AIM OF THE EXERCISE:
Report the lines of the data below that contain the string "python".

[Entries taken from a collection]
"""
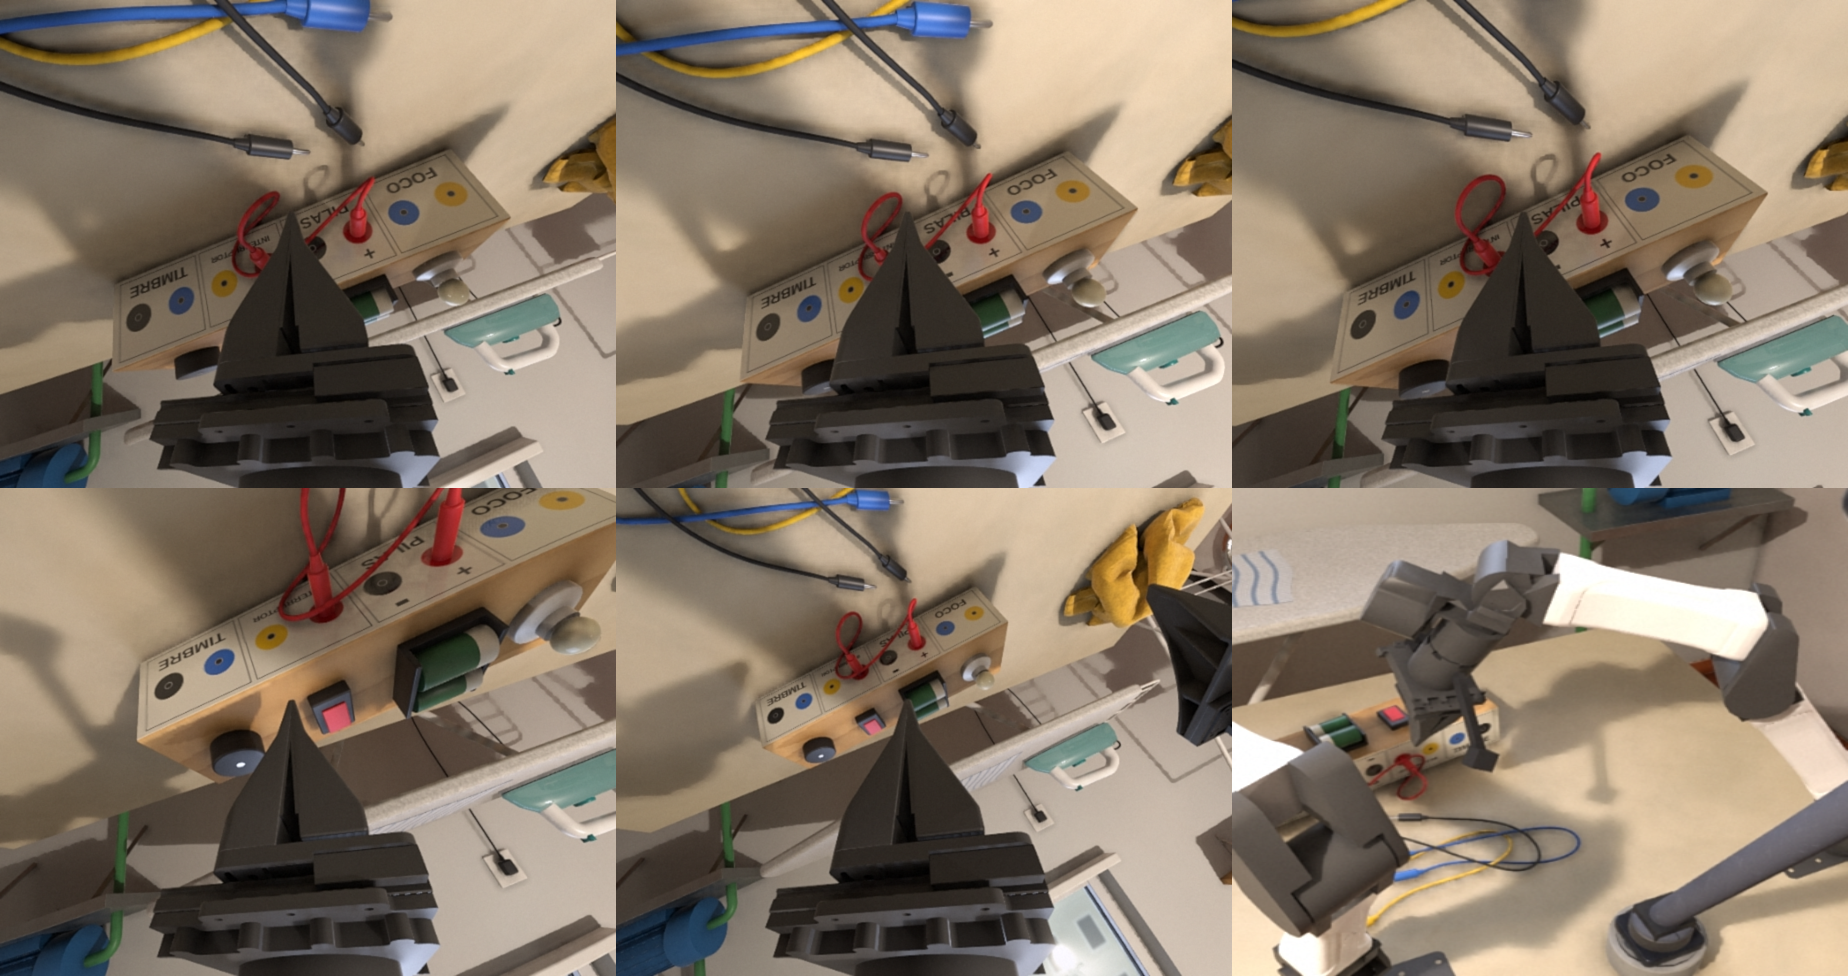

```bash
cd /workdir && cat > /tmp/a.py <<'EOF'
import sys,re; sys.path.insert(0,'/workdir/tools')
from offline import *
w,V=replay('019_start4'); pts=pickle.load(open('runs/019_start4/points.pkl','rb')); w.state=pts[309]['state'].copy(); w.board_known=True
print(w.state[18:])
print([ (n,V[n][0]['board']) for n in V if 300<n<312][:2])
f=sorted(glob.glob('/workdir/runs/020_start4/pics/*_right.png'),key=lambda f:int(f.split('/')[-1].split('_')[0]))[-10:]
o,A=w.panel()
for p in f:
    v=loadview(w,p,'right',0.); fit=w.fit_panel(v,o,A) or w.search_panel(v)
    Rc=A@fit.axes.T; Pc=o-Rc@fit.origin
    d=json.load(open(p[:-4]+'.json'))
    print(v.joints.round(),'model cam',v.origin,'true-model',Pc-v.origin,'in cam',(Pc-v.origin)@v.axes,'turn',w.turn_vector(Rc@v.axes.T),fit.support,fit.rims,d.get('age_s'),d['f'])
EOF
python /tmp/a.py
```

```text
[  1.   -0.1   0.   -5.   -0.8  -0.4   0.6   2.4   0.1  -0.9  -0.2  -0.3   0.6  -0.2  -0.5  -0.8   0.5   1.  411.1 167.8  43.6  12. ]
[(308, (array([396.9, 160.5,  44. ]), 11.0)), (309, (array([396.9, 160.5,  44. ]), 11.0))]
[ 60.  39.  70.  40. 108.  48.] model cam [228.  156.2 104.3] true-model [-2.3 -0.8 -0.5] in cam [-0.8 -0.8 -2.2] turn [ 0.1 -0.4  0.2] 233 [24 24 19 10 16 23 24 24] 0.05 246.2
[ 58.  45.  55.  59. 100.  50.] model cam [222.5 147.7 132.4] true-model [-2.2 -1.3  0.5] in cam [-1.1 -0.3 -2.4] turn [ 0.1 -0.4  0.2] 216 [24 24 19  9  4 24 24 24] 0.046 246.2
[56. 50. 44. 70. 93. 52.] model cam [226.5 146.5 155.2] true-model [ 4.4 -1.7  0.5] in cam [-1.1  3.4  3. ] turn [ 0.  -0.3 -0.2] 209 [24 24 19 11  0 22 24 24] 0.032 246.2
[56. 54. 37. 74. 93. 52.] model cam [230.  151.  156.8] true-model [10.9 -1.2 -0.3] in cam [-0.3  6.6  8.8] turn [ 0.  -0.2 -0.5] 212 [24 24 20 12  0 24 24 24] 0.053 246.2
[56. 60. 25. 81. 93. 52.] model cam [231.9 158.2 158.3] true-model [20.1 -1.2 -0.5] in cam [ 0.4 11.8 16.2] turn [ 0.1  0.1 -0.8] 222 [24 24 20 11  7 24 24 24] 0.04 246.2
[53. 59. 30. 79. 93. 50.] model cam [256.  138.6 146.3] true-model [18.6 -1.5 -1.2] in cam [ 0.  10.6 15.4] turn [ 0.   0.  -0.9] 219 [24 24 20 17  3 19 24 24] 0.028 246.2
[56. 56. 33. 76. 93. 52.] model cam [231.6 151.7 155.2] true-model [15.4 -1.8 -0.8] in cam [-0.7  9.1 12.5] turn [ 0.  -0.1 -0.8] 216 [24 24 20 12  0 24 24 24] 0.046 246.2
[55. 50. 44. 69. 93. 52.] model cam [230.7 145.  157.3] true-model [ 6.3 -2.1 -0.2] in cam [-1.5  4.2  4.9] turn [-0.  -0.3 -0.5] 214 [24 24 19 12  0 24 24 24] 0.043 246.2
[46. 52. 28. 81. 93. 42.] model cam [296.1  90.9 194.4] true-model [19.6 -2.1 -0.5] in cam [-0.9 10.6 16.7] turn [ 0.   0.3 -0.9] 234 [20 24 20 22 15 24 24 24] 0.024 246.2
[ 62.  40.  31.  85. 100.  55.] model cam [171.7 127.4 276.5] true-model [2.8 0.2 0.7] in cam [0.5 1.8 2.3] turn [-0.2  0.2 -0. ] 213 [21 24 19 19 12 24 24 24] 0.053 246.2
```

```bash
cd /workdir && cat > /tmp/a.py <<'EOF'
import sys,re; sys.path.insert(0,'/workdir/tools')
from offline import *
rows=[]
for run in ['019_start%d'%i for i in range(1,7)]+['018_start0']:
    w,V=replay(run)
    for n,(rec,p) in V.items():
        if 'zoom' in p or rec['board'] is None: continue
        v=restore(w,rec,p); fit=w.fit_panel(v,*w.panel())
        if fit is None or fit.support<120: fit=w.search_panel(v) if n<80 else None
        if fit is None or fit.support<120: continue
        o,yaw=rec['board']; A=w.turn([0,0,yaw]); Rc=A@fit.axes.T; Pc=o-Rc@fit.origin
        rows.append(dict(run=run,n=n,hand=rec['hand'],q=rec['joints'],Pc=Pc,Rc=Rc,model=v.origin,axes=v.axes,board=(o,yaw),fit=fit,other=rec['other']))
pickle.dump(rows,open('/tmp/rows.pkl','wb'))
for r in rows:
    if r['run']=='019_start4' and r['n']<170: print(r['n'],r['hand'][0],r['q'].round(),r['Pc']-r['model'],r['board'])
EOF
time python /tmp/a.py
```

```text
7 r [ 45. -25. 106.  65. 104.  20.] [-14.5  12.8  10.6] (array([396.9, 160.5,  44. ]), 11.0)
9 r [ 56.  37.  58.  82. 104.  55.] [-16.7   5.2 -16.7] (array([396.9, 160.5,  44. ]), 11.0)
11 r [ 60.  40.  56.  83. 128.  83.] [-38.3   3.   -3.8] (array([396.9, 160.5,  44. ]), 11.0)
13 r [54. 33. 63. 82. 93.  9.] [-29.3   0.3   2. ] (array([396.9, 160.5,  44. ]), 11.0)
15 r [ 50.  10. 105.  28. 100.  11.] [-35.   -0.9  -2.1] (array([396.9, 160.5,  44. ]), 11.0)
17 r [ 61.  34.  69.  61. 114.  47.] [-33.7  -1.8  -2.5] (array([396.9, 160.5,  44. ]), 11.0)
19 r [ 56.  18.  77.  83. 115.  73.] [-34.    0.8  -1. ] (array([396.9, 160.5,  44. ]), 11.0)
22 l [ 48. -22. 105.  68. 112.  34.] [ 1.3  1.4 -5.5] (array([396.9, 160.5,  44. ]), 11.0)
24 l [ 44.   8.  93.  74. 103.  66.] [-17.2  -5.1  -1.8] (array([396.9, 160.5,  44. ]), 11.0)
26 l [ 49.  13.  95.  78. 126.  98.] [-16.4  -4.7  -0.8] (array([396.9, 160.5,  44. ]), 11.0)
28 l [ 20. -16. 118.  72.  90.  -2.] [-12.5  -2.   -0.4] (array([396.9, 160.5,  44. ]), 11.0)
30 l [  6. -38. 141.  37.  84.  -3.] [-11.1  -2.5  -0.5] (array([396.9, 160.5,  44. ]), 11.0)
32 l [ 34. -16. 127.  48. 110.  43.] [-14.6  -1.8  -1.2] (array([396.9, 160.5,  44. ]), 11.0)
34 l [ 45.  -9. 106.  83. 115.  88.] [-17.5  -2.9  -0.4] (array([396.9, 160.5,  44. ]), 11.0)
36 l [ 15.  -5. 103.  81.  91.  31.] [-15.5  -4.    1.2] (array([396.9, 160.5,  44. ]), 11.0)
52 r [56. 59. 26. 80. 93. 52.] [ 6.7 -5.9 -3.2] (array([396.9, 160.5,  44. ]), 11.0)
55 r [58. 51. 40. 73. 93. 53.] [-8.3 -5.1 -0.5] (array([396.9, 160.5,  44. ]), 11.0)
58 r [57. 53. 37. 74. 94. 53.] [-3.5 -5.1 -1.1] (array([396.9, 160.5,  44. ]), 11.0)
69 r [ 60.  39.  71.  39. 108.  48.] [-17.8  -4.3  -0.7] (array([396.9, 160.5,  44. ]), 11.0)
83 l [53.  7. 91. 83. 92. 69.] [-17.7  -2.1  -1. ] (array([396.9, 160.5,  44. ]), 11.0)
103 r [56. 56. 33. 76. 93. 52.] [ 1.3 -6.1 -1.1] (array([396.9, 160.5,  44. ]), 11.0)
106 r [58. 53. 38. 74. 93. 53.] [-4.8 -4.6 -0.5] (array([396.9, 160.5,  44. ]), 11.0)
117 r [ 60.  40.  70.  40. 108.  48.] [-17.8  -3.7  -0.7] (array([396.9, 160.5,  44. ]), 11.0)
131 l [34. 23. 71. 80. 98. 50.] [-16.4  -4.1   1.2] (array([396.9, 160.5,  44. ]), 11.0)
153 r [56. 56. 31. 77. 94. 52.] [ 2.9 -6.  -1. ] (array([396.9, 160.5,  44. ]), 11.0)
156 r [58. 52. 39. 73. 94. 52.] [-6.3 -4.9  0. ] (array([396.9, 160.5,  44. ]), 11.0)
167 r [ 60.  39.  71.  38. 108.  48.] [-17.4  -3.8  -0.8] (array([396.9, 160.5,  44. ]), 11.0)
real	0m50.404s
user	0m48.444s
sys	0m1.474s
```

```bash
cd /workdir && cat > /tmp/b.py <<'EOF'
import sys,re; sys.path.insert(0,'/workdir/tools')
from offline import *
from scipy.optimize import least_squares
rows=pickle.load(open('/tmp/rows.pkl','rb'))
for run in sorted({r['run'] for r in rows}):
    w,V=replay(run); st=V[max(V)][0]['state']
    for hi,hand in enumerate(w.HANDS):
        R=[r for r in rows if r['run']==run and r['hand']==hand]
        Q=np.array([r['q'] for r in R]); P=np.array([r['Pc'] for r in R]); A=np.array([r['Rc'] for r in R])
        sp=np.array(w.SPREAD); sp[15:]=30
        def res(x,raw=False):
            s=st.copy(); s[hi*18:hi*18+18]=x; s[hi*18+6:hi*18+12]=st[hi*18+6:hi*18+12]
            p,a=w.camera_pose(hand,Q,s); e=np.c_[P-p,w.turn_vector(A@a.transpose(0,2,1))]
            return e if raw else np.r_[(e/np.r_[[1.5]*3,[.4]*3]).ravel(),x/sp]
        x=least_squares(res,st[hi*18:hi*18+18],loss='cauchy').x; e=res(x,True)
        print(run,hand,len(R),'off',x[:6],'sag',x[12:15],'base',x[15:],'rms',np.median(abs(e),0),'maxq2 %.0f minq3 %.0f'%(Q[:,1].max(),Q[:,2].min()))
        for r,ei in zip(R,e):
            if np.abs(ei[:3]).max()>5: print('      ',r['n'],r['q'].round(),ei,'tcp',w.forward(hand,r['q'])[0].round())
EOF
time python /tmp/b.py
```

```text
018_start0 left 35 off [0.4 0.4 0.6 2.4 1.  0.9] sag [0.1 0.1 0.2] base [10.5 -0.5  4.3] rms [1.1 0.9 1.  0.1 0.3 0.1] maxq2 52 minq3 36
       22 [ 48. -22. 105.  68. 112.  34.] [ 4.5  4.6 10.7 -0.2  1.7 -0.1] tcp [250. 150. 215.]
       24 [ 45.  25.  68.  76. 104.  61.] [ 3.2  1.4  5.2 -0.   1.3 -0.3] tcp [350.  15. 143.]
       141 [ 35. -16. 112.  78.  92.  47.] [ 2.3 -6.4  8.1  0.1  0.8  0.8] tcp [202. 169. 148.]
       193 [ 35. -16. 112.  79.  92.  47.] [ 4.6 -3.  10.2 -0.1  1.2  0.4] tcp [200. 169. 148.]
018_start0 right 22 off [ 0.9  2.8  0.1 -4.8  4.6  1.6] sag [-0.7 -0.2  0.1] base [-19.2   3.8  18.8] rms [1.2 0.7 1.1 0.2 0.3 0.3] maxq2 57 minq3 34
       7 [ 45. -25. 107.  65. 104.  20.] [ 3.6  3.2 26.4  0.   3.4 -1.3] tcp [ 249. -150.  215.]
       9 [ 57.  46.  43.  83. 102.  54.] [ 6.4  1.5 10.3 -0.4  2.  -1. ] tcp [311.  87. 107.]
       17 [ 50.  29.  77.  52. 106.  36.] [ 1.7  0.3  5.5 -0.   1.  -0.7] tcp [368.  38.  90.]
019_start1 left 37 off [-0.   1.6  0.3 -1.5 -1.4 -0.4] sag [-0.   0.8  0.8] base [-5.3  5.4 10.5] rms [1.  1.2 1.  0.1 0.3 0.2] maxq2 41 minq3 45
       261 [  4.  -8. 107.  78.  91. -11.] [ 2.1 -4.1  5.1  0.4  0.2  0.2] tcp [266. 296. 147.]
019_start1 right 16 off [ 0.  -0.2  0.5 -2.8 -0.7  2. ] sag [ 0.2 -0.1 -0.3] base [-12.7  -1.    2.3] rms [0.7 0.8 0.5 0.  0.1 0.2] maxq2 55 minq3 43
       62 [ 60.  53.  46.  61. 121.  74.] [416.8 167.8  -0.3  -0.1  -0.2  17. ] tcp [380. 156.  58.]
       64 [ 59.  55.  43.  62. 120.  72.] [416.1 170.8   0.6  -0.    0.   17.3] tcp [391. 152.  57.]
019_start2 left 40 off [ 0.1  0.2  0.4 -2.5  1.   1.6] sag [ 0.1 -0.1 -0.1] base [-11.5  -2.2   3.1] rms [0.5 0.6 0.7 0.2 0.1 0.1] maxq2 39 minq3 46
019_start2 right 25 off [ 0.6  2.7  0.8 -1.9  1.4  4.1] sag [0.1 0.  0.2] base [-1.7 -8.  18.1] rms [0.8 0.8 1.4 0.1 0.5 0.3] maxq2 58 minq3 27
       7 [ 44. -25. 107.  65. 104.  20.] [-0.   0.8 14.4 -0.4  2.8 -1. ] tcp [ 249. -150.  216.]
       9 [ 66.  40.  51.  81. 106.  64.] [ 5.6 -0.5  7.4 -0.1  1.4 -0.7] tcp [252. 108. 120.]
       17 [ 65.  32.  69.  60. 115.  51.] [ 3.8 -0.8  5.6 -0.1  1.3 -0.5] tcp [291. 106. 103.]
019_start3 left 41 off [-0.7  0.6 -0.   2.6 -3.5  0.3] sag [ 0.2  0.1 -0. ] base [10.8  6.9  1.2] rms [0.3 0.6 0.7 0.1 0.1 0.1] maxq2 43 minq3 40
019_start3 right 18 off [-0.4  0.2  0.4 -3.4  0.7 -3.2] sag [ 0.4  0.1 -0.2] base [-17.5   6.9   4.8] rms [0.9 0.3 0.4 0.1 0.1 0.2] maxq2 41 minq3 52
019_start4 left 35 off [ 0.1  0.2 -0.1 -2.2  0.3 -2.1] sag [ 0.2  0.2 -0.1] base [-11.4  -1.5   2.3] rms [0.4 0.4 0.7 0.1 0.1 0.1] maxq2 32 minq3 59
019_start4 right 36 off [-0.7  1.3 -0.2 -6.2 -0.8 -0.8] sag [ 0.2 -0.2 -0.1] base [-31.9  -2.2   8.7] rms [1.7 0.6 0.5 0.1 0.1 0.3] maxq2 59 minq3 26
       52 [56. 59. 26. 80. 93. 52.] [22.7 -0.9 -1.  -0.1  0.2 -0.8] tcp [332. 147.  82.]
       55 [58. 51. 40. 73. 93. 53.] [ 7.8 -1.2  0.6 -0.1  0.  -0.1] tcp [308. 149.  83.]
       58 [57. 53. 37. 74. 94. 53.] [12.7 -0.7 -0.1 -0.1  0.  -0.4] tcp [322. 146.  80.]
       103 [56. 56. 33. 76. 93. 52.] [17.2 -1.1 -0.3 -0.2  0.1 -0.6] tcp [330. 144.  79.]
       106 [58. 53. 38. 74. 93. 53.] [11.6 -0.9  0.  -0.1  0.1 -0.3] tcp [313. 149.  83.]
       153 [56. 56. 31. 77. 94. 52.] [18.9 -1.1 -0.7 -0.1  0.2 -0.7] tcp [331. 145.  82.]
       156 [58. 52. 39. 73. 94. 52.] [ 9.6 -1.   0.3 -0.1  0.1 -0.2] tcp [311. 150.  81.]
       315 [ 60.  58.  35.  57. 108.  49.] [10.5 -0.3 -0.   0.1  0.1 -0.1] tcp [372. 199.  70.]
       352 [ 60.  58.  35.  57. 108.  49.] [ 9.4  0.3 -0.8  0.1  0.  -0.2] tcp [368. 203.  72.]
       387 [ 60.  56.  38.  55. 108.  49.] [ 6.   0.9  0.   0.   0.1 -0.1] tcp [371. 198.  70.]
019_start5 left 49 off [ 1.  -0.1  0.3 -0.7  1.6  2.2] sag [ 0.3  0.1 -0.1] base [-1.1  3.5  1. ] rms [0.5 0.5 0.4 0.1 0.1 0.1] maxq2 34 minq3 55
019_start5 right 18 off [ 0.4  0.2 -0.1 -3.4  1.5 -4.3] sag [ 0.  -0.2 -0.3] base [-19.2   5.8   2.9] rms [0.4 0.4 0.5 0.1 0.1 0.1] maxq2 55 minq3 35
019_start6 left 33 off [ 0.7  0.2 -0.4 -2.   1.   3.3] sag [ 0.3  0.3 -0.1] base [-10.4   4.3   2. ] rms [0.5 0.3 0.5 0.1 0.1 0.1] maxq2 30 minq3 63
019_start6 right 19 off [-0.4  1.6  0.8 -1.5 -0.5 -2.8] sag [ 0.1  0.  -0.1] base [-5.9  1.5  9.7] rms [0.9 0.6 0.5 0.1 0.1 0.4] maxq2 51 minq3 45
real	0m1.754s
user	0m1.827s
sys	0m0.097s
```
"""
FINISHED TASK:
python /tmp/a.py
time python /tmp/a.py
time python /tmp/b.py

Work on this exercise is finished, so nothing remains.